Here’s How Emergency Credit Line Guarantee Scheme will Help MSMEs
As India continues to face economic distress, more affliction can be felt by MSME. To safeguard the MSME space, the Indian government has recently proclaimed INR 3 lakh crore Emergency Credit Line Guarantee Scheme for MSMEs. The scheme has been launched under the Atma Nirbhar Bharat Abhiyan and will help businesses in the MSME segment to mitigate the bad effects of COVID 19.
Under this scheme, MSMEs borrowers with upto INR 25 crores of total borrowing can avail an additional 20 per cent of the loan outstanding from banks, NBFCs and other financial institutions (FI), reported CNBC TV18.
The Indian government will be offering 100 per cent guarantee under this scheme to the banks and FIs offering up to INR 3 lakh crore in aggregate.
Explaining the Guaranteed Emergency Credit Line Scheme
GECL is a loan wherein National Credit Guarantee Trustee Company (NCGTC) offers 100 per cent guarantee to Member Lending Institutions (MLIs) and also, increased in the form of additional working capital term loan facility in case of Scheduled Commercial Banks (SCBs) and FIs. NCGTC also offers additional term loan facility in case of NBFCs, to eligible MSMEs or business enterprises and interested Pradhan Mantri Mudra Yojana borrowers.
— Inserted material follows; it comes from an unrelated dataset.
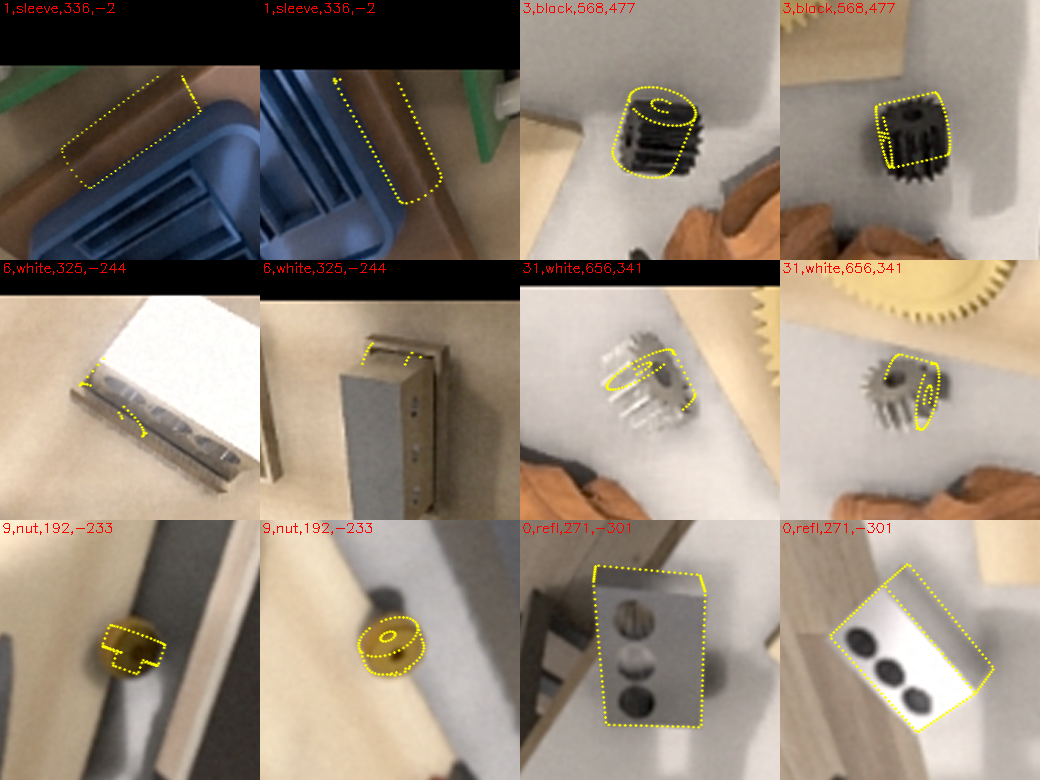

Credit under this scheme would be up to 20 percent of the borrower's total outstanding credit up to INR 25 crore, excluding off-balance sheet and non-fund based exposures, as on February 29, 2020, i.e. additional credit shall be up to INR 5 crore.
How will GECL Help MSMEs?
The scheme has been introduced observing the severe impacts of Coronavirus. The government seeks to provide relief to the MSME segment by stimulating MLI to offer additional loans upto INR 3 lakh at a low cost, in turn, allowing MSMEs to manage their operational liabilities and reinitiate their businesses.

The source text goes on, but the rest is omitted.